= Ballade (forme fixe) =

Form of medieval and Renaissance French poetry

Se la face ay pale,
La cause est amer,
C'est la principale
Et tant m'est amer
  Amer, qu'en la mer
  Me voudroye voir;
  Or, scet bien de voir
  La belle a qui suis
  Que nul bien avoir
    Sans elle ne puis.

Se ay pesante male
De dueil a porter,
Ceste amour est male
Pour moy de porter;
  Car soy deporter
  Ne veult devouloir,
  Fors qu'a son vouloir
  Obeisse, et puis
  Qu'elle a tel pouvoir,
    Sans elle ne puis.

C'est la plus reale
Qu'on puist regarder,
De s'amour leiale
Ne me puis guarder,
  Fol sui de agarder
  Ne faire devoir
  D'amours recevoir
  Fors d'elle, je cuij;
  Se ne veil douloir,
    Sans elle ne puis.

— Guillaume Dufay

The ballade (/bəˈlɑːd/; /fr/; not to be confused with the ballad) is a form of medieval and Renaissance French poetry as well as the corresponding musical chanson form. It was one of the three formes fixes (the other two were the rondeau and the virelai) and one of the verse forms in France most commonly set to music between the late 13th and the 15th centuries.

The formes fixes were standard forms in French-texted song of the fourteenth and fifteenth centuries. The ballade is usually in three stanzas, each ending with a refrain (a repeated segment of text and music).

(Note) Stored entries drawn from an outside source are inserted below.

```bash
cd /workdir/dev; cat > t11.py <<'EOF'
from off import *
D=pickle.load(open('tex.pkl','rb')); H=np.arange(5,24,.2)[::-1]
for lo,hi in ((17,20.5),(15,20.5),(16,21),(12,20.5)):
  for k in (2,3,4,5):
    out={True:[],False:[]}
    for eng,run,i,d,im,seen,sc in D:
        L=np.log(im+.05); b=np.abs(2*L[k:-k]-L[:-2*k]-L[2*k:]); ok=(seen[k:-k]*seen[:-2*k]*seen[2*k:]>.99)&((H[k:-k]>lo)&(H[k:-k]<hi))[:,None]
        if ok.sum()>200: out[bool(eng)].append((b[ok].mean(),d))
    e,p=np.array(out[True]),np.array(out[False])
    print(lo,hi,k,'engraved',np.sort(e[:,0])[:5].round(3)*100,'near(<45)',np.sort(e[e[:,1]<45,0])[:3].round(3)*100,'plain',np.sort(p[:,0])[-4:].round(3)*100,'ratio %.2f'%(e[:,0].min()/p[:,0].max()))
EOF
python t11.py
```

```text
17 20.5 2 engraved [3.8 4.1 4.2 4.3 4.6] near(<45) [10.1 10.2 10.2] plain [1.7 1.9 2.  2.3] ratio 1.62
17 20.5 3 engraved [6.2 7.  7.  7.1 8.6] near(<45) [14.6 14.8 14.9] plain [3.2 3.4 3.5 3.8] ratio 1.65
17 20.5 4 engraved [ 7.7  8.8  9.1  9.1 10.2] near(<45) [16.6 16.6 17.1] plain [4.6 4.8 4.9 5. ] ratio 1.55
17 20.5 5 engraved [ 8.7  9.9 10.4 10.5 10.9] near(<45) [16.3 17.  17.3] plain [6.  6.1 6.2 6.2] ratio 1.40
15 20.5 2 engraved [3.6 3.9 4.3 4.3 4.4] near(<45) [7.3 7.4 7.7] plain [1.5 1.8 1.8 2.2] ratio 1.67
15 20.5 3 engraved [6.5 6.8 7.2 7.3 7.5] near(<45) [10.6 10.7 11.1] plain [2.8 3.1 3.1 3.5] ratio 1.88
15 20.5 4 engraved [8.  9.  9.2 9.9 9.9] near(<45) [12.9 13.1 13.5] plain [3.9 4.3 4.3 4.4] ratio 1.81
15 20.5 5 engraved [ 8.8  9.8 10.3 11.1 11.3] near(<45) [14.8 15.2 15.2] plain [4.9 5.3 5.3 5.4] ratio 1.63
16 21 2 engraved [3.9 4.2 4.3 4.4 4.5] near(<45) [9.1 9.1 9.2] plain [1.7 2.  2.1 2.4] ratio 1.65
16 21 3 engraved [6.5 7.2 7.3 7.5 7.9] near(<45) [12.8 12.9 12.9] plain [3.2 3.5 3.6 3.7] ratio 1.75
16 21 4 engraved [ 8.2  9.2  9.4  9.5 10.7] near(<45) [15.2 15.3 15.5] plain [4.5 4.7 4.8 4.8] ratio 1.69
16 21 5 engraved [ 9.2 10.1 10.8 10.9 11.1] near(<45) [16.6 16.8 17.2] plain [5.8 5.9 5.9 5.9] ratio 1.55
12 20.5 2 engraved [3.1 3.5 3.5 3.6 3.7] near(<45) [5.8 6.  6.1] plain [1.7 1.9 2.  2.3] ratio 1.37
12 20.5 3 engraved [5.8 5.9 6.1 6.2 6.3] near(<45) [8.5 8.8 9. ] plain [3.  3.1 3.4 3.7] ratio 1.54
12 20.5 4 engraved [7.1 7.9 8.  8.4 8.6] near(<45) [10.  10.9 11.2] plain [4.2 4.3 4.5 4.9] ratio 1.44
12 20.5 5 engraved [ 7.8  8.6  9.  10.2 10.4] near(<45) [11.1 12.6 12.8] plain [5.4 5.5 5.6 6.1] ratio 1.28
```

The ballade as a verse form typically consists of three eight-line stanzas, each with a consistent metre and a particular rhyme scheme. The last line in the stanza is a refrain. The stanzas are often followed by a four-line concluding stanza (an envoi) usually addressed to a prince. The rhyme scheme is therefore usually $\mathrm{ababbcbC \,\, ababbcbC \,\, ababbcbC}$, where the capital $\mathrm{C}$ is a refrain.

The many different rhyming words that are needed (the $\mathrm{b}$ rhyme needs at least fourteen words) makes the form more difficult for English than for French poets. Geoffrey Chaucer wrote in the form. It was revived in the 19th century by English-language poets including Dante Gabriel Rossetti and Algernon Charles Swinburne. Other notable English-language ballade writers are Andrew Lang, Hilaire Belloc and G. K. Chesterton (at Wikisource). A humorous example is Wendy Cope's Proverbial Ballade; another, by T. S. Eliot and satirising literary critics in a way akin to Catullus' Carmen 16, is entitled Triumph of Bull$#!+.

== Musical form ==

Schematic representation of a ballade stanza

Balladelle stanza

Cantus voice of Machaut's "Honte, paour, doubtance". Note the musical rhyme between the clos of part A (m.15–18) and the end of the refrain (m.27–29).

The musical form of a ballade stanza is a bar form ($\mathrm{AAB}$), with a first, repeated musical section (stollen) setting the two initial pairs of verses (rhyme scheme $\mathrm{ab \,\, ab}$), and the second section (abgesang) setting the remaining lines including the refrain verse ($\mathrm{bcbC}$). The two statements of the "$\mathrm{A}$" section often have different endings, known as "ouvert" and "clos" respectively, with the harmony of the "ouvert" ending leading back to the beginning and that of the "clos" ending leading forward into the "$\mathrm{B}$" section. In many ballades, the final part of the "$\mathrm{B}$" section may reintroduce melodic material referring back to the end of the $\mathrm{A}$ part, a feature known as "musical rhyme" (or, in German, Rücklaufballade). An alternative form employed by Machaut, known as ballade duplex or balladelle, has the $\mathrm{B}$ part also divided into two repetitions, with the refrain line sung as part of the repetition.

A famous exception to the normal form is "Se la face ay pale" by Guillaume Dufay, where the entire stanza is through-composed, i.e. without a repetition between the two "$\mathrm{A}$" sections.

==Notable writers of ballades==

Guillaume de Machaut wrote 42 ballades set to music. A few of them set two or even three poems to music simultaneously, with different texts sung in different voices. Most of the others have a single texted voice with either one or two untexted (instrumental) accompanying voices. One of the most notable writers of ballades in the 15th century was François Villon.

==Variations==

There are many easy-to-identify variations to the ballade; it is in many ways similar to the ode and chant royal. Some ballades have five stanzas. A seven-line ballade, or ballade royal, consists of four stanzas of rhyme royal, all using the same three rhymes, all ending in a refrain, without an envoi.

A ballade supreme has ten-line stanzas rhyming $\mathrm{ababbccdcD}$, with the envoi $\mathrm{ccdcD \,\, ccdccD}$. An example is Ballade des Pendus by François Villon. There are also instances of a double ballade and double-refrain ballade.